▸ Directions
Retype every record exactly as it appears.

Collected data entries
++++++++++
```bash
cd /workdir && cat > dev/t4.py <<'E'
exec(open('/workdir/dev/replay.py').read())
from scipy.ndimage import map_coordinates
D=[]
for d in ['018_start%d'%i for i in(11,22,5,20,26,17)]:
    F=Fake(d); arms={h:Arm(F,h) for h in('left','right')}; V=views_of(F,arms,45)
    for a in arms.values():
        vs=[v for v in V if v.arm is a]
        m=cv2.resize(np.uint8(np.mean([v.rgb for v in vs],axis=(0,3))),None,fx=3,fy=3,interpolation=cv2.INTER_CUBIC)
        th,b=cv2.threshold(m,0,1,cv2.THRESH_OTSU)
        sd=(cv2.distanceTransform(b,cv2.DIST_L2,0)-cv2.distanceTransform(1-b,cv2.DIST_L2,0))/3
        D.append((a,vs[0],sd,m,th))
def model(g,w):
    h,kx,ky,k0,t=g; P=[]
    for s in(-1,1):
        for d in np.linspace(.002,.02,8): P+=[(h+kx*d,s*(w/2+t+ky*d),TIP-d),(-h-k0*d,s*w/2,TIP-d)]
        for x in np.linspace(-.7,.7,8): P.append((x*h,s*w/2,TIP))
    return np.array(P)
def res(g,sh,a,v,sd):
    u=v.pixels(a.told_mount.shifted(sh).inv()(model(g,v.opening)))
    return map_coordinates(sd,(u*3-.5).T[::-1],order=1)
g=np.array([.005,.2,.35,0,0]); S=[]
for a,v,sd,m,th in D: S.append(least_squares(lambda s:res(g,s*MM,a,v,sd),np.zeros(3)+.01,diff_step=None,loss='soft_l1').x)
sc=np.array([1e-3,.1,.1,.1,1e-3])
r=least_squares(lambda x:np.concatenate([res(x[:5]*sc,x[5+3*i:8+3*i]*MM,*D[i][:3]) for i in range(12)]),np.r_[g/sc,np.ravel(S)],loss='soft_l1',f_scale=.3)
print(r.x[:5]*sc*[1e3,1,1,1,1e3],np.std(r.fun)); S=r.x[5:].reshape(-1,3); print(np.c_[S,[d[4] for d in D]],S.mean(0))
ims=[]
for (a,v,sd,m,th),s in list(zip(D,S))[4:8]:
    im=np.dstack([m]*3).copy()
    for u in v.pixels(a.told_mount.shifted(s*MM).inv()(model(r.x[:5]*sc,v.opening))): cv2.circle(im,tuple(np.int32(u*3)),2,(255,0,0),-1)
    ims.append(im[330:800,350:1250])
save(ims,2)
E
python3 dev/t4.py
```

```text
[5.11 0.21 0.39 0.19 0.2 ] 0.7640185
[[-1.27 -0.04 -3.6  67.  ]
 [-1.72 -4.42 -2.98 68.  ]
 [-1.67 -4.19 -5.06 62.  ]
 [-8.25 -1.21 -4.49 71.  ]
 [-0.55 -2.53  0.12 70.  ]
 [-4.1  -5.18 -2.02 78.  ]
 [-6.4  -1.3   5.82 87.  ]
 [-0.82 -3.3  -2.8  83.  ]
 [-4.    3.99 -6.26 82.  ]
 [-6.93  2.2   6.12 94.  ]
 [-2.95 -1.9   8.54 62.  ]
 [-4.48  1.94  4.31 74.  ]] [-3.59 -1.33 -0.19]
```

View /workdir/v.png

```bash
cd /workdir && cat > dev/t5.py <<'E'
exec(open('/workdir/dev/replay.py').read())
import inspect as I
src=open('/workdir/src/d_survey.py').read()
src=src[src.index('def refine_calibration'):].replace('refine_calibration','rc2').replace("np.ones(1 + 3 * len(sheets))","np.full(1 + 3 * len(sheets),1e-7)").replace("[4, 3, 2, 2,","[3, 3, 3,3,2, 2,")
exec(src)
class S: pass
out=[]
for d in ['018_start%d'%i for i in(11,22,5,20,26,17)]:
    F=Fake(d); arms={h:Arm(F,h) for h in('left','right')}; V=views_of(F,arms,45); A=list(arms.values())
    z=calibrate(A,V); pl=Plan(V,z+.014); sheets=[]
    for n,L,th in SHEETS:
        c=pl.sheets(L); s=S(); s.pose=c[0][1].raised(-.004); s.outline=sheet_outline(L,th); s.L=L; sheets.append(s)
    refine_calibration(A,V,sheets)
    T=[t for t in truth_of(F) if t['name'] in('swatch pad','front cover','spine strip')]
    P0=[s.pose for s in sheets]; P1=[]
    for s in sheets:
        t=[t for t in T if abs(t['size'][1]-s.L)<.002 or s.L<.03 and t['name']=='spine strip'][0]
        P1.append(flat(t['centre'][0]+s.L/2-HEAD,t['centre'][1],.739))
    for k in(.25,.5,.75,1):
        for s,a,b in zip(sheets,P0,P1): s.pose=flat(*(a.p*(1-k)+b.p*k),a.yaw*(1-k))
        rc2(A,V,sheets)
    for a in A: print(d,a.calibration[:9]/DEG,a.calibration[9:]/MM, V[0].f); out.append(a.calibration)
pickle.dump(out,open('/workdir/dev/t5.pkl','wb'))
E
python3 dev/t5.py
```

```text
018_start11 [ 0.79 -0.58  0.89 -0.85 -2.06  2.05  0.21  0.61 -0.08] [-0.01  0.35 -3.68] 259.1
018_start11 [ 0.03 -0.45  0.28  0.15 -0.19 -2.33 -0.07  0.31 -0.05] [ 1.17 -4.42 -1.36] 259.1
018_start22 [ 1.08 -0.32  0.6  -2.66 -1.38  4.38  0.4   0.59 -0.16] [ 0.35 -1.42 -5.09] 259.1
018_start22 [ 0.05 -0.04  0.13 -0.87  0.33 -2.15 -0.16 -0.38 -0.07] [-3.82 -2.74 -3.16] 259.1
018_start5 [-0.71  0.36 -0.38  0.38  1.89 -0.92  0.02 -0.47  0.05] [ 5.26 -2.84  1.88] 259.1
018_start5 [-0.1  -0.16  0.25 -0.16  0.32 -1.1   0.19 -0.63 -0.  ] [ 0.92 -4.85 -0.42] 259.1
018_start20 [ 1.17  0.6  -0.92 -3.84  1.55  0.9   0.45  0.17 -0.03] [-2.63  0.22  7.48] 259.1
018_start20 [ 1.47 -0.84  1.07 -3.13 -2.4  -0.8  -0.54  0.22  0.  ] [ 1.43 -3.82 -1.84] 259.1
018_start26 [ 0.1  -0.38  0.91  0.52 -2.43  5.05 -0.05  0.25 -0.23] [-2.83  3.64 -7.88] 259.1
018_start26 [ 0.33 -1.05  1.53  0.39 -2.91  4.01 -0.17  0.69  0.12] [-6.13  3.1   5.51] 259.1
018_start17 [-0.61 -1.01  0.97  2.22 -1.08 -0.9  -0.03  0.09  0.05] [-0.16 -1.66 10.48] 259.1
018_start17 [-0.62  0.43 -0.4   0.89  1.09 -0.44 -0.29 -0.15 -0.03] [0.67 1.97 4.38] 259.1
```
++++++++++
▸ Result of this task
```bash
cd /workdir && cat > dev/t4.py <<'E'
exec(open('/workdir/dev/replay.py').read())
from scipy.ndimage import map_coordinates
D=[]
for d in ['018_start%d'%i for i in(11,22,5,20,26,17)]:
    F=Fake(d); arms={h:Arm(F,h) for h in('left','right')}; V=views_of(F,arms,45)
    for a in arms.values():
        vs=[v for v in V if v.arm is a]
        m=cv2.resize(np.uint8(np.mean([v.rgb for v in vs],axis=(0,3))),None,fx=3,fy=3,interpolation=cv2.INTER_CUBIC)
        th,b=cv2.threshold(m,0,1,cv2.THRESH_OTSU)
        sd=(cv2.distanceTransform(b,cv2.DIST_L2,0)-cv2.distanceTransform(1-b,cv2.DIST_L2,0))/3
        D.append((a,vs[0],sd,m,th))
def model(g,w):
    h,kx,ky,k0,t=g; P=[]
    for s in(-1,1):
        for d in np.linspace(.002,.02,8): P+=[(h+kx*d,s*(w/2+t+ky*d),TIP-d),(-h-k0*d,s*w/2,TIP-d)]
        for x in np.linspace(-.7,.7,8): P.append((x*h,s*w/2,TIP))
    return np.array(P)
def res(g,sh,a,v,sd):
    u=v.pixels(a.told_mount.shifted(sh).inv()(model(g,v.opening)))
    return map_coordinates(sd,(u*3-.5).T[::-1],order=1)
g=np.array([.005,.2,.35,0,0]); S=[]
for a,v,sd,m,th in D: S.append(least_squares(lambda s:res(g,s*MM,a,v,sd),np.zeros(3)+.01,diff_step=None,loss='soft_l1').x)
sc=np.array([1e-3,.1,.1,.1,1e-3])
r=least_squares(lambda x:np.concatenate([res(x[:5]*sc,x[5+3*i:8+3*i]*MM,*D[i][:3]) for i in range(12)]),np.r_[g/sc,np.ravel(S)],loss='soft_l1',f_scale=.3)
print(r.x[:5]*sc*[1e3,1,1,1,1e3],np.std(r.fun)); S=r.x[5:].reshape(-1,3); print(np.c_[S,[d[4] for d in D]],S.mean(0))
ims=[]
for (a,v,sd,m,th),s in list(zip(D,S))[4:8]:
    im=np.dstack([m]*3).copy()
    for u in v.pixels(a.told_mount.shifted(s*MM).inv()(model(r.x[:5]*sc,v.opening))): cv2.circle(im,tuple(np.int32(u*3)),2,(255,0,0),-1)
    ims.append(im[330:800,350:1250])
save(ims,2)
E
python3 dev/t4.py
```

```text
[5.11 0.21 0.39 0.19 0.2 ] 0.7640185
[[-1.27 -0.04 -3.6  67.  ]
 [-1.72 -4.42 -2.98 68.  ]
 [-1.67 -4.19 -5.06 62.  ]
 [-8.25 -1.21 -4.49 71.  ]
 [-0.55 -2.53  0.12 70.  ]
 [-4.1  -5.18 -2.02 78.  ]
 [-6.4  -1.3   5.82 87.  ]
 [-0.82 -3.3  -2.8  83.  ]
 [-4.    3.99 -6.26 82.  ]
 [-6.93  2.2   6.12 94.  ]
 [-2.95 -1.9   8.54 62.  ]
 [-4.48  1.94  4.31 74.  ]] [-3.59 -1.33 -0.19]
```

View /workdir/v.png

```bash
cd /workdir && cat > dev/t5.py <<'E'
exec(open('/workdir/dev/replay.py').read())
import inspect as I
src=open('/workdir/src/d_survey.py').read()
src=src[src.index('def refine_calibration'):].replace('refine_calibration','rc2').replace("np.ones(1 + 3 * len(sheets))","np.full(1 + 3 * len(sheets),1e-7)").replace("[4, 3, 2, 2,","[3, 3, 3,3,2, 2,")
exec(src)
class S: pass
out=[]
for d in ['018_start%d'%i for i in(11,22,5,20,26,17)]:
    F=Fake(d); arms={h:Arm(F,h) for h in('left','right')}; V=views_of(F,arms,45); A=list(arms.values())
    z=calibrate(A,V); pl=Plan(V,z+.014); sheets=[]
    for n,L,th in SHEETS:
        c=pl.sheets(L); s=S(); s.pose=c[0][1].raised(-.004); s.outline=sheet_outline(L,th); s.L=L; sheets.append(s)
    refine_calibration(A,V,sheets)
    T=[t for t in truth_of(F) if t['name'] in('swatch pad','front cover','spine strip')]
    P0=[s.pose for s in sheets]; P1=[]
    for s in sheets:
        t=[t for t in T if abs(t['size'][1]-s.L)<.002 or s.L<.03 and t['name']=='spine strip'][0]
        P1.append(flat(t['centre'][0]+s.L/2-HEAD,t['centre'][1],.739))
    for k in(.25,.5,.75,1):
        for s,a,b in zip(sheets,P0,P1): s.pose=flat(*(a.p*(1-k)+b.p*k),a.yaw*(1-k))
        rc2(A,V,sheets)
    for a in A: print(d,a.calibration[:9]/DEG,a.calibration[9:]/MM, V[0].f); out.append(a.calibration)
pickle.dump(out,open('/workdir/dev/t5.pkl','wb'))
E
python3 dev/t5.py
```

```text
018_start11 [ 0.79 -0.58  0.89 -0.85 -2.06  2.05  0.21  0.61 -0.08] [-0.01  0.35 -3.68] 259.1
018_start11 [ 0.03 -0.45  0.28  0.15 -0.19 -2.33 -0.07  0.31 -0.05] [ 1.17 -4.42 -1.36] 259.1
018_start22 [ 1.08 -0.32  0.6  -2.66 -1.38  4.38  0.4   0.59 -0.16] [ 0.35 -1.42 -5.09] 259.1
018_start22 [ 0.05 -0.04  0.13 -0.87  0.33 -2.15 -0.16 -0.38 -0.07] [-3.82 -2.74 -3.16] 259.1
018_start5 [-0.71  0.36 -0.38  0.38  1.89 -0.92  0.02 -0.47  0.05] [ 5.26 -2.84  1.88] 259.1
018_start5 [-0.1  -0.16  0.25 -0.16  0.32 -1.1   0.19 -0.63 -0.  ] [ 0.92 -4.85 -0.42] 259.1
018_start20 [ 1.17  0.6  -0.92 -3.84  1.55  0.9   0.45  0.17 -0.03] [-2.63  0.22  7.48] 259.1
018_start20 [ 1.47 -0.84  1.07 -3.13 -2.4  -0.8  -0.54  0.22  0.  ] [ 1.43 -3.82 -1.84] 259.1
018_start26 [ 0.1  -0.38  0.91  0.52 -2.43  5.05 -0.05  0.25 -0.23] [-2.83  3.64 -7.88] 259.1
018_start26 [ 0.33 -1.05  1.53  0.39 -2.91  4.01 -0.17  0.69  0.12] [-6.13  3.1   5.51] 259.1
018_start17 [-0.61 -1.01  0.97  2.22 -1.08 -0.9  -0.03  0.09  0.05] [-0.16 -1.66 10.48] 259.1
018_start17 [-0.62  0.43 -0.4   0.89  1.09 -0.44 -0.29 -0.15 -0.03] [0.67 1.97 4.38] 259.1
```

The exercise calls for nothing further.